PS-B RATING -
 

Seventeen-year-old Jason Slocumb, Jr. (Kieran Culkin, The Dangerous Lives of Altar Boys) is a cross between literary legends Holden Caulfield and Harry Potter, right down to his Gryffindor-colored scarf.  They all want to get as far the hell away from their families as humanly possible, though Holden and Harry were never saddled with a lousy nickname like Igby by their kin.  Even Harry's aunt and uncle look downright big-hearted compared to Igby's blue-blood home life, which features an institutionalized boob of a father (Bill Pullman, Lucky Numbers), a pill-popping ice queen of a mother (Susan Sarandon, The Banger Sisters) and a Columbia-bound brother (Ryan Phillippe, Gosford Park) who constantly sets the bar so high that Igby never even bothers to try to clear it.

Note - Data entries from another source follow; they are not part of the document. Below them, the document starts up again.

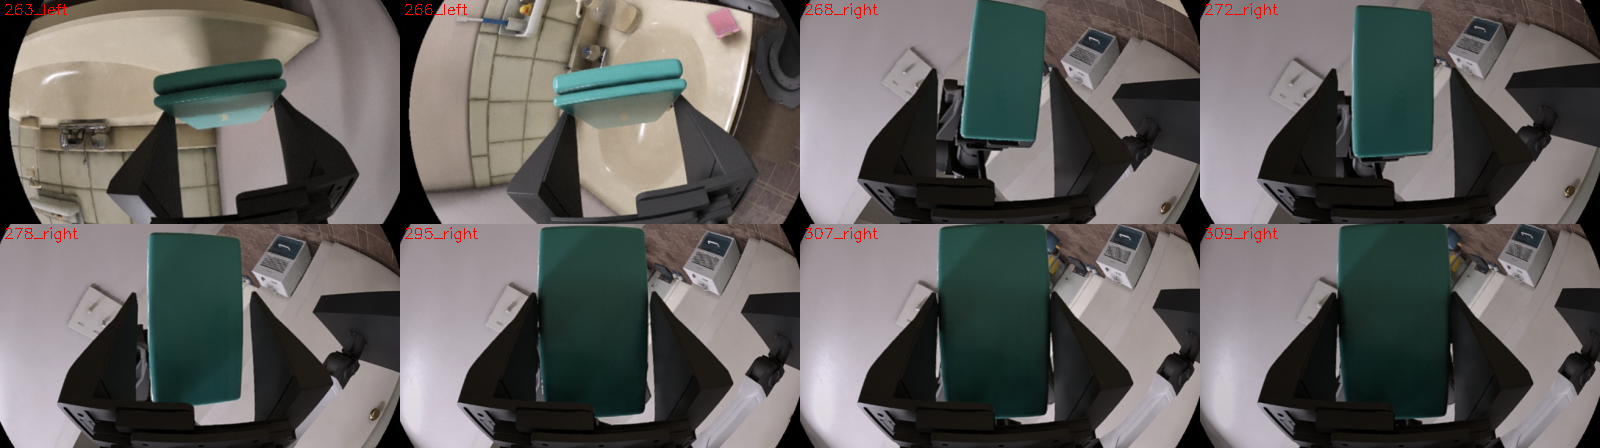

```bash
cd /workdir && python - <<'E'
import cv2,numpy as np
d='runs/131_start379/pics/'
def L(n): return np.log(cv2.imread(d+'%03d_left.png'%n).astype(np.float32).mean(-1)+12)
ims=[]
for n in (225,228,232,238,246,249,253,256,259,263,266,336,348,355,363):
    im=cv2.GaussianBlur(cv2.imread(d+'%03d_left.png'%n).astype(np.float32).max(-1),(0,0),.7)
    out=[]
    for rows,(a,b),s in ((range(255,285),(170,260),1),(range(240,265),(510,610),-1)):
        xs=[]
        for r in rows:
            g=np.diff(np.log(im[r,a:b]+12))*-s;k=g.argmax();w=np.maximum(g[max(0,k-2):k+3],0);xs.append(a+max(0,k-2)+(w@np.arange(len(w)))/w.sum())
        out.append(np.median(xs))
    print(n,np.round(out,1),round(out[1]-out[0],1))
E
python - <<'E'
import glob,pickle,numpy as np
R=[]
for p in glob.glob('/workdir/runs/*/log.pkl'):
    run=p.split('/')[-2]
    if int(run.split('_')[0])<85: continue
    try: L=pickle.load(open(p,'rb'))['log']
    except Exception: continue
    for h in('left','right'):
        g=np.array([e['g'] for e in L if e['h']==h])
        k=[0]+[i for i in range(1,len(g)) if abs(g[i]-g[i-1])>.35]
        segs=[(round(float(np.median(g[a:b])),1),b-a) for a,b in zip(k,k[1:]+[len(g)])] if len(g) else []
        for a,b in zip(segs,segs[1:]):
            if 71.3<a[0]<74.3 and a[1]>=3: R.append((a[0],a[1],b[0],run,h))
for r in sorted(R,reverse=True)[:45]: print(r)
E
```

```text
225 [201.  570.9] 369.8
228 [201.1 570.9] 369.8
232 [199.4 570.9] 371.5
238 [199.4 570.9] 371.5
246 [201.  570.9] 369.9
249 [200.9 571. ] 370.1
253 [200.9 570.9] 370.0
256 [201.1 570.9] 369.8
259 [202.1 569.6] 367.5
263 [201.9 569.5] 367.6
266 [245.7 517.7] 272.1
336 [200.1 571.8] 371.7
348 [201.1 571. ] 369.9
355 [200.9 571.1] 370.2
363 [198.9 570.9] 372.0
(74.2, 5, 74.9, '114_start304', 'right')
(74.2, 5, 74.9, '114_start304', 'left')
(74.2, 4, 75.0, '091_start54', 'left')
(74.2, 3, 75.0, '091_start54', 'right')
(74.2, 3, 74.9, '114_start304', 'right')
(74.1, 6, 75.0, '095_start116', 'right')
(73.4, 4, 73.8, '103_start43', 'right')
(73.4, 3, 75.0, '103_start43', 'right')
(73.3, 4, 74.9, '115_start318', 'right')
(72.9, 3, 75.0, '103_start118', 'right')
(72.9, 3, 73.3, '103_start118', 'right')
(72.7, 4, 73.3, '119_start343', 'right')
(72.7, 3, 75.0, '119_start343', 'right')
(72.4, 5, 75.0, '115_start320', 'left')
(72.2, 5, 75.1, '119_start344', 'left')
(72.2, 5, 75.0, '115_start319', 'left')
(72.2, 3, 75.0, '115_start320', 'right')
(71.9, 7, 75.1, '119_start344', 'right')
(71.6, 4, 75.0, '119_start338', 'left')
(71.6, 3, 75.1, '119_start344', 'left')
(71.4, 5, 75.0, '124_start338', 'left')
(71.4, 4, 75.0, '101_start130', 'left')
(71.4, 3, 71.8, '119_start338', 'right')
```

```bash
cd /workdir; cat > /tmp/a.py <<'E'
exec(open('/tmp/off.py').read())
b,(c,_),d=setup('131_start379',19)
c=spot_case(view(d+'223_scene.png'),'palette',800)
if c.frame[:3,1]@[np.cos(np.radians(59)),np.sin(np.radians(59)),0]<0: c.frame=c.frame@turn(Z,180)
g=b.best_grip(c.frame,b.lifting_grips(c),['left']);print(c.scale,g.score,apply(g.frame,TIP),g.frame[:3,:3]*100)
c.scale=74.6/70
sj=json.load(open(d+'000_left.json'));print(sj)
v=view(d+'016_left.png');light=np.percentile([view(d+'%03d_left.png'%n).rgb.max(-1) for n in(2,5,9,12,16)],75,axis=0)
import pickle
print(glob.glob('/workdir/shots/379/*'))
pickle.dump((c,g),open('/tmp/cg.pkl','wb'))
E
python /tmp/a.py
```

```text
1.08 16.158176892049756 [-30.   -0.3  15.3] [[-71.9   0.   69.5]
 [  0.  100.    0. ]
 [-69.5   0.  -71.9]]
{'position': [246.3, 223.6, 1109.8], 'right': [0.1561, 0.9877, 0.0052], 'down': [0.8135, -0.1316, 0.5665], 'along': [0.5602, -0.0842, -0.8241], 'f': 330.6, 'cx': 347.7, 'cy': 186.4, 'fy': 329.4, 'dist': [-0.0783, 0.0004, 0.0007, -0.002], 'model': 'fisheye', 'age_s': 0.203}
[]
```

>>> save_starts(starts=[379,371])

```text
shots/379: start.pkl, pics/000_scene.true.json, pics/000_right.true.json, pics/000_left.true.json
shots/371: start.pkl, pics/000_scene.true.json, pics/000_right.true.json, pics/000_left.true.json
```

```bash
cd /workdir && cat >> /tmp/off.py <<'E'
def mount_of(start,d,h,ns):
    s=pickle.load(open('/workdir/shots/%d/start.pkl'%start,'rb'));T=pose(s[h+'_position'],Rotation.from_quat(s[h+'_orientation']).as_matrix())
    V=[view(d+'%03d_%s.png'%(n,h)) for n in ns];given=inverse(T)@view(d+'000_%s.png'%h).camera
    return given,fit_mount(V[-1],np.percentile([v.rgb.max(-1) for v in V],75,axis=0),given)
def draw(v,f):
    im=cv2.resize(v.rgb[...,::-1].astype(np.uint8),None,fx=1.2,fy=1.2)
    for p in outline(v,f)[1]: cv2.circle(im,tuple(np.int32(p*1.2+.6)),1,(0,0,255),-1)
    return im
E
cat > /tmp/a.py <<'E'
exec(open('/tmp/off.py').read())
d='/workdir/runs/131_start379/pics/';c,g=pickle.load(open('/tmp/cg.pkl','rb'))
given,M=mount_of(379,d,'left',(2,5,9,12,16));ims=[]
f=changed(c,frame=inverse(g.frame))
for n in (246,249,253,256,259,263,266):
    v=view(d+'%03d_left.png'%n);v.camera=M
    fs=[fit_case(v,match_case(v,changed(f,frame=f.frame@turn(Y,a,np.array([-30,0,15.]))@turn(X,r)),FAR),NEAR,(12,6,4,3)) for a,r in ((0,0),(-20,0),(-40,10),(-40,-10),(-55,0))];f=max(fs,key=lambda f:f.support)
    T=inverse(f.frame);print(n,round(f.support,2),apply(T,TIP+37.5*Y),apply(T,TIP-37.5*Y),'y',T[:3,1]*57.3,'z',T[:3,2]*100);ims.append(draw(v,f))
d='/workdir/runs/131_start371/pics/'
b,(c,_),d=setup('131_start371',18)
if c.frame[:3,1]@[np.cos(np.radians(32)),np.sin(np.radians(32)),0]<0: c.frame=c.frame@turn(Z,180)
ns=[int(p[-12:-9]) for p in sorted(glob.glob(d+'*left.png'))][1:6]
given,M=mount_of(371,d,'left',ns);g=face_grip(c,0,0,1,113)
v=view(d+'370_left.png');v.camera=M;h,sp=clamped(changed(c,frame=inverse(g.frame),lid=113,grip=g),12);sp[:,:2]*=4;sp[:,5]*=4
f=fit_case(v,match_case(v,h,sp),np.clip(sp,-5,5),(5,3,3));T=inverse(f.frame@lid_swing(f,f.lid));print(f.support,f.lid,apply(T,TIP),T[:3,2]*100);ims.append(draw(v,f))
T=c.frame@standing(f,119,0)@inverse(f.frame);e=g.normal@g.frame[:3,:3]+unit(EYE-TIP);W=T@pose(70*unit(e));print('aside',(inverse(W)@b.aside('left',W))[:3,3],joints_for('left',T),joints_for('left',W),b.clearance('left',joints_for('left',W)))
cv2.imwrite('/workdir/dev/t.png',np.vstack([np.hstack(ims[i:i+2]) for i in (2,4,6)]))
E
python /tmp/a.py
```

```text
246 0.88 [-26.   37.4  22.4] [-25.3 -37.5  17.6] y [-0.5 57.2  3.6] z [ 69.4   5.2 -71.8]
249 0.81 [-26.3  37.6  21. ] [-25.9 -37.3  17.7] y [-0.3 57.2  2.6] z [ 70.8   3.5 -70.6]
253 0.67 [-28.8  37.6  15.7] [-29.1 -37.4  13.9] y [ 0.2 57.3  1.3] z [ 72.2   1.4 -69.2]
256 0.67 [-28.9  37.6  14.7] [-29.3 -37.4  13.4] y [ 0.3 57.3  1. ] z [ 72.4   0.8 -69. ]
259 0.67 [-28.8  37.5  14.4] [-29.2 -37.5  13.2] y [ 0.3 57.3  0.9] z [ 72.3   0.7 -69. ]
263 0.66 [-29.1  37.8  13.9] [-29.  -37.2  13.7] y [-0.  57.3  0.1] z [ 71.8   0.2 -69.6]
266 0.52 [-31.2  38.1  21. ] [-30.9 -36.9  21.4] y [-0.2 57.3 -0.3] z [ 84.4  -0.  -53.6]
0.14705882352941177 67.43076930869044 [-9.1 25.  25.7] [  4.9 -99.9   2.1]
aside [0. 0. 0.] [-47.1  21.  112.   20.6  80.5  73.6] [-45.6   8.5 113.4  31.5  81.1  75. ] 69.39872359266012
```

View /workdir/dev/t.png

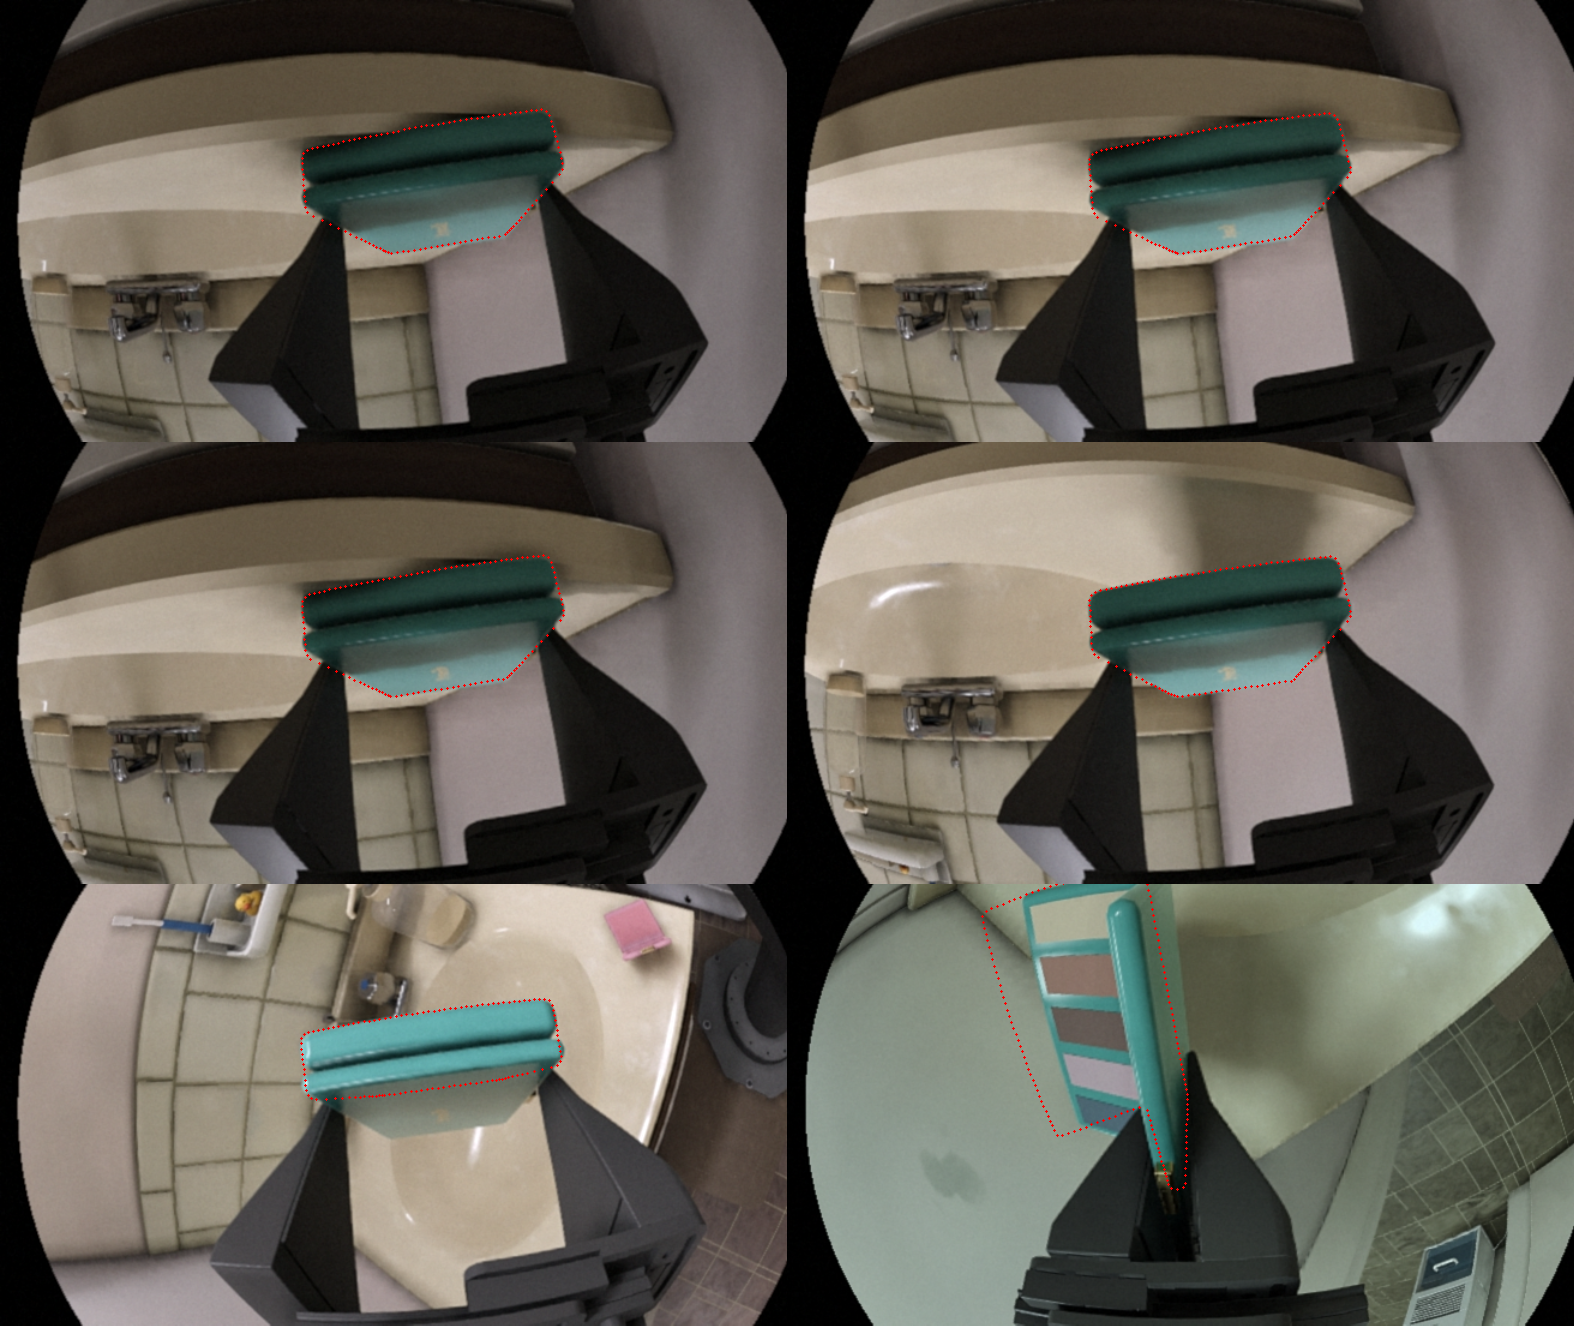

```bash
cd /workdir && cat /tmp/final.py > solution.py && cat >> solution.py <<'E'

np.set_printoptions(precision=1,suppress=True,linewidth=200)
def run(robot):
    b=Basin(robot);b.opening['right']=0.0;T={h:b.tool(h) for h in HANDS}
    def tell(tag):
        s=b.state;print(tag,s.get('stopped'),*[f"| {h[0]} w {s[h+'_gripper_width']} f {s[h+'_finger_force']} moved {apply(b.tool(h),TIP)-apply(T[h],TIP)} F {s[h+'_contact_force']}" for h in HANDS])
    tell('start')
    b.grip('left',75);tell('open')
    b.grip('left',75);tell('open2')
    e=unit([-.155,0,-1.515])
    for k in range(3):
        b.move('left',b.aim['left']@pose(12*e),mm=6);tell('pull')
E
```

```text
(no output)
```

If that wasn't enough to permanently damage a teenage boy, Igby is also physically smacked around by just about everyone he encounters, including his shrink, his filthy-rich godfather D.H. (Jeff Goldblum, Cats & Dogs) and his classmates.  It's no surprise Igby has flunked out of every private school on the East Coast and has a mouth full of enough sass to make Eminem stand up and take notice.  It's his last expulsion that lands Igby, as promised by mother Mimi, in military school.  When he goes AWOL and hightails it to New York City to hide out in one of D.H.'s renovated lofts, Down finally begins to take some shape after seeming like a train wreck for its initial 30 minutes.  If you can make it this far, Down becomes much more enjoyable.

Then again, that first 30 minutes might be enough to drive you right up the frigging wall  (or out of the frigging theatre, as it were).  At times, it seems as if every piece of dialogue is a punch line, and that's a pretty annoying quality for a film this tragic.  As an example, Igby meets and falls in love with a Bennington-student-turned-caterer named Sookie Sapperstein (Claire Danes, Brokedown Palace) and shares the following dialogue with her:

Sookie:  "What kind of name is Igby?"

Igby:  "It's a name that a person named Sookie is in no position to ask."

And later...

Sookie:  "You call your mom 'Mimi'?"

Igby:  "Heinous One is a bit cumbersome, and Medea was already taken."

It's like a Woody Allen movie, except with much darker subject matter. And Igby's not the only perpetrator either, though he's usually the instigator. In addition to Sookie, he meets and moves in with one of D.H.'s many girlfriends (Amanda Peet, High Crimes) and her artist sidekick (Jared Harris, Mr. Deeds) who produces about as much art as Ray Romano does.  In other words, Down is full of extremely unlikable characters (including, to some extent, Igby himself) with no discernable means of income, but most of them get their just desserts.  Meanwhile, Igby seems content to waste time until what he believes will be his inevitable breakdown, just like his pop.

Down is probably a love-it-or-hate-it proposition, though it's likely to leave you pretty cold regardless of your overall level of cinematic enjoyment.  The characters reminded me a lot of the irritating bunch usually found in Whit Stillman films, which makes sense because writer-director Burr Steers (he's Gore Vidal's cousin) had a tiny part in Stillman's The Last Days of Disco (and Quentin Tarantino's first two films, as well).  His debut, while slightly messy, is certainly promising.  But Culkin comes out of this one smelling slightly rosier.  It's extremely difficult to make a decent coming-of-age movie these days (at least I assume it is, since most of them are pure shit), but Steers and Culkin both do a terrific job of avoiding the pitfalls that befall its brethren.